Nishimura Hirosuke, Endo Kenji, Suzuki Hidekazu, Tanaka Hidetoshi, Shishido Takaaki, Yamamoto Kengo
Department of Orthopedic Surgery, Tokyo Medical University, Tokyo, Japan.
Asian Spine J. 2015 Jun;9(3):321-6. doi: 10.4184/asj.2015.9.3.321. Epub 2015 Jun 8.
Gait analysis of patients with cervical spondylotic myelopathy (CSM) by using a sheet-type gait analysis system.
The aim of this study was to compare the gait patterns of patients with CSM, evaluated by the Nurick grades, and to determine the threshold values of gait parameters predicting the occurrence of a fall by using a gait recorder.
Gait disorder due to CSM may progress to severe paraplegia, following even a minor trauma such as a fall.
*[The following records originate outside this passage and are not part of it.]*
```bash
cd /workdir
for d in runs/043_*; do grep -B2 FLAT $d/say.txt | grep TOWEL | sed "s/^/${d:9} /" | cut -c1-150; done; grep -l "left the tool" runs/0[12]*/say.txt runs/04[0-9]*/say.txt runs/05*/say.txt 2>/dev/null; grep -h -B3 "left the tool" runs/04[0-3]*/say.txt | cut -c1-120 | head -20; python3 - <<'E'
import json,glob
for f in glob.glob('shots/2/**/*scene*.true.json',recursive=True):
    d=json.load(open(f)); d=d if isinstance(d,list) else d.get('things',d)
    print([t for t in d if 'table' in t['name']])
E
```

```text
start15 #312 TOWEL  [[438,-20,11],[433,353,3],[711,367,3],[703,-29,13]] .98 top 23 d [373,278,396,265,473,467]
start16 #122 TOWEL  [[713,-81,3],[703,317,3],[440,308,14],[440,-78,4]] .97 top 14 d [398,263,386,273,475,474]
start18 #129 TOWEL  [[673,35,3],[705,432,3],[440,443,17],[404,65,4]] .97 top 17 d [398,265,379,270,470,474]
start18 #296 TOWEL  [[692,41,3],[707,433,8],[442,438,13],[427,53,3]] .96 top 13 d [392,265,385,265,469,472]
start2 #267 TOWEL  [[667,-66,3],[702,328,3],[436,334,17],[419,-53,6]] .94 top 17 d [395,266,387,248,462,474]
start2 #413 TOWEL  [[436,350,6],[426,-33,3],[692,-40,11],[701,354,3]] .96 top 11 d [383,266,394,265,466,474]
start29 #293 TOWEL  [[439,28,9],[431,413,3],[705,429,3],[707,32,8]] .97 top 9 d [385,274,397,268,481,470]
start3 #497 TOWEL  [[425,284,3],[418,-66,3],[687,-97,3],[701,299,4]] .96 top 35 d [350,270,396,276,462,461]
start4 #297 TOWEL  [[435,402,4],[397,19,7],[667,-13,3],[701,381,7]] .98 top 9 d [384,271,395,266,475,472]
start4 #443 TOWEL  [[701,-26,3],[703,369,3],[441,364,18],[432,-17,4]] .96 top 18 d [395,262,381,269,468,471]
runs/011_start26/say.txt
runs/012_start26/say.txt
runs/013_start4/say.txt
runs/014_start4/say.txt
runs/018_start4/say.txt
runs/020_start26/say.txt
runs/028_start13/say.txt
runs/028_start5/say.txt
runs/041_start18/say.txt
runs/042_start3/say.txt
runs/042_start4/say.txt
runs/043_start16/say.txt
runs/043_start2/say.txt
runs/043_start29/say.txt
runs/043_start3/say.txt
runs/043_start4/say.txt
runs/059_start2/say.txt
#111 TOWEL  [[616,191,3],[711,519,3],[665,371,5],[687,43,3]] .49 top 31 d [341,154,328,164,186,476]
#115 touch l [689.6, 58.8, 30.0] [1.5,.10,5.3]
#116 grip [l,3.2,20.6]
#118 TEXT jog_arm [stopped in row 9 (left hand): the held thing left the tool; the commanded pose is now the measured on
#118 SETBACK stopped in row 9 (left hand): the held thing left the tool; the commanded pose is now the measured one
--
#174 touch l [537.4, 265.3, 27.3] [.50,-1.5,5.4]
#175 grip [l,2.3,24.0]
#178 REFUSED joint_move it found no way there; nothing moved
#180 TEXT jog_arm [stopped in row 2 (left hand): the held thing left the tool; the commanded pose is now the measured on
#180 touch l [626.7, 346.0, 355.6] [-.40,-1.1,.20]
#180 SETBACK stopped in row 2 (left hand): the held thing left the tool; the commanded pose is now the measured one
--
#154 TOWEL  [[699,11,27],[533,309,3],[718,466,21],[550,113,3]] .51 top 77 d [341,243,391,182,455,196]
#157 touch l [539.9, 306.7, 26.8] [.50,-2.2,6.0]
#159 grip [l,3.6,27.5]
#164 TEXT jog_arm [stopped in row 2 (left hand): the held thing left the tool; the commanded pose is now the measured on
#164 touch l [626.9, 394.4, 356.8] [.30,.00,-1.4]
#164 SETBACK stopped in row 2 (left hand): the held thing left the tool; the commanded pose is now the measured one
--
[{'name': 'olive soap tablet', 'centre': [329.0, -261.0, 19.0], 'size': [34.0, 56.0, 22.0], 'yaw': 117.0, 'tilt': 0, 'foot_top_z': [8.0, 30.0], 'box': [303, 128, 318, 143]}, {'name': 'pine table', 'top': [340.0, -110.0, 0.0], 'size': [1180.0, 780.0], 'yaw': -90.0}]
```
The indications for the surgery of CSM without severe paralysis remain controversial. The quantitative gait analysis and the decision for decompressive surgery in patients with CSM are important in order to prevent severe paraplegia from a fall.
One hundred thirty-two subjects (normal, 34; CSM, 98) underwent gait analysis by using a sensor sheet. Measurements of gait cycle parameters included the step and stride length, step width, foot angle, swing phase, and stance phase. CSM was assessed by Nurick grade.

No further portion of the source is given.